You can spend a lifetime regretting not calling, not being there, or not saying things.... and I am experiencing that today.  But I also know that he is laughing at me every time I ask myself why I didn't call that time I wanted to say hi to him... you know why? Because he knew I loved him more than anything, and I knew he loved me... so to him, (I hope) it was okay.  But to me, this lesson that came with seeing his face on the morning I was looking forward to seeing family was the lesson of making sure I do not regret saying the things I want to and spending my time more wisely. 
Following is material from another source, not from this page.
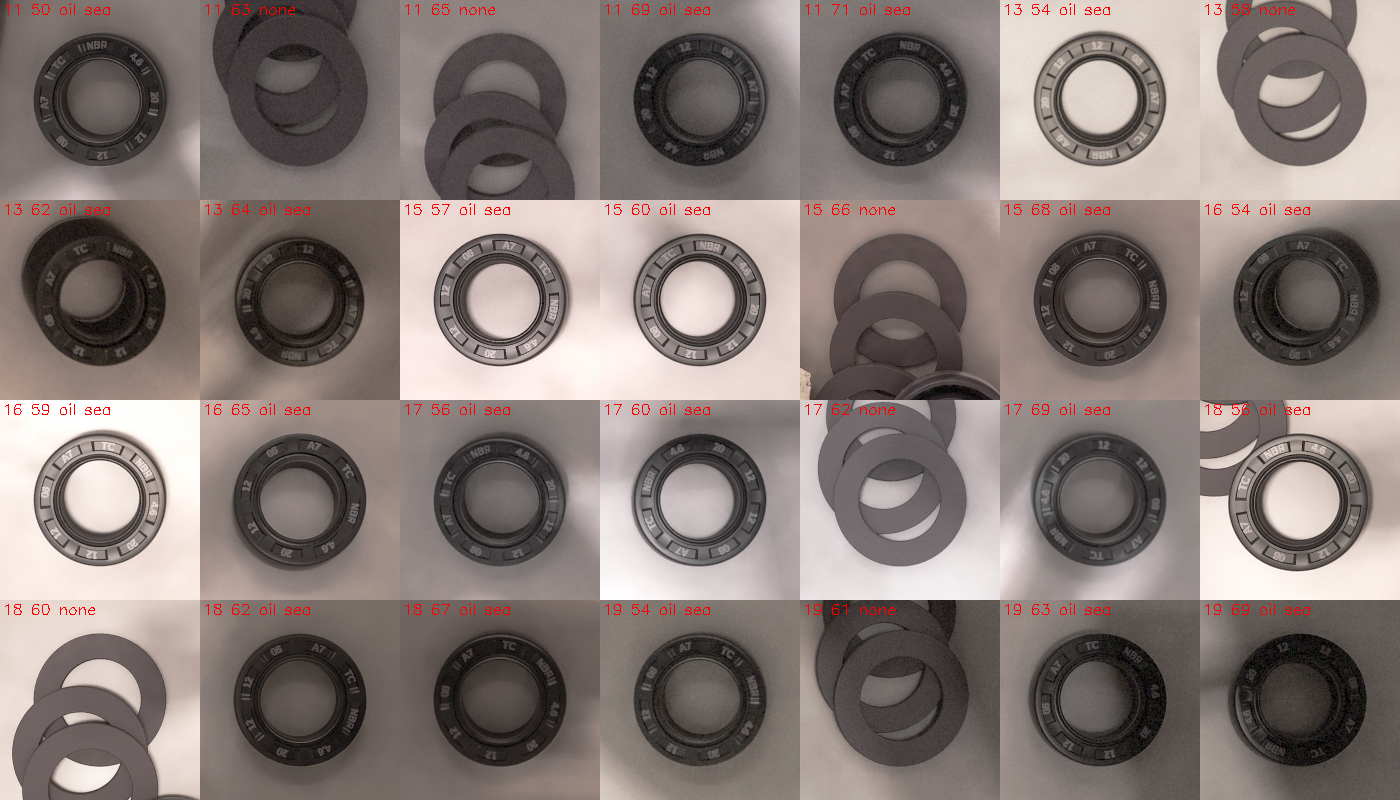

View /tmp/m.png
My Papaw is one of my Heros.  He was a man that taught me more than these hands can type, loved like no one I know (other than his son, and I'm pretty sure he got that from his momma and daddy)... my Papaw went home in February.  A few short months after the first Christmas I had off in years and spent with him (which I will cherish until I see him again), but years after I had not called when I felt like saying hi because I was ' too busy' or ' too scared I'd cry because I couldn't go visit like he would ask me to'....

All of that to say, I pray to my sweet Savior that I am reminded every day like I was reminded on this year to never, ever believe that I will have time later to spend time sitting next to someone I love and just enjoying their company.  Papaw wasn't the best entertainer, honestly, sometimes he bored me with his theory and his subject preference, but what I wouldn't give to be bored by his talking one more time.   I pray that from this year forward I am never too busy to be bored by the voice of those I love and embrace every moment I have while they are here with us.  Sadly, heaven doesn't have visiting hours, so I can't ever have those moments with my beloved Papaw until I am Home with him, but I know as I write this he is laughing at the idea that I miss him because he has way too many stories to tell on me.  

Each day is a blessing, each memory we have with those we love is something to be thankful for whether it be Thanksgiving or not. After all, we never know what a year will hold-- or won't.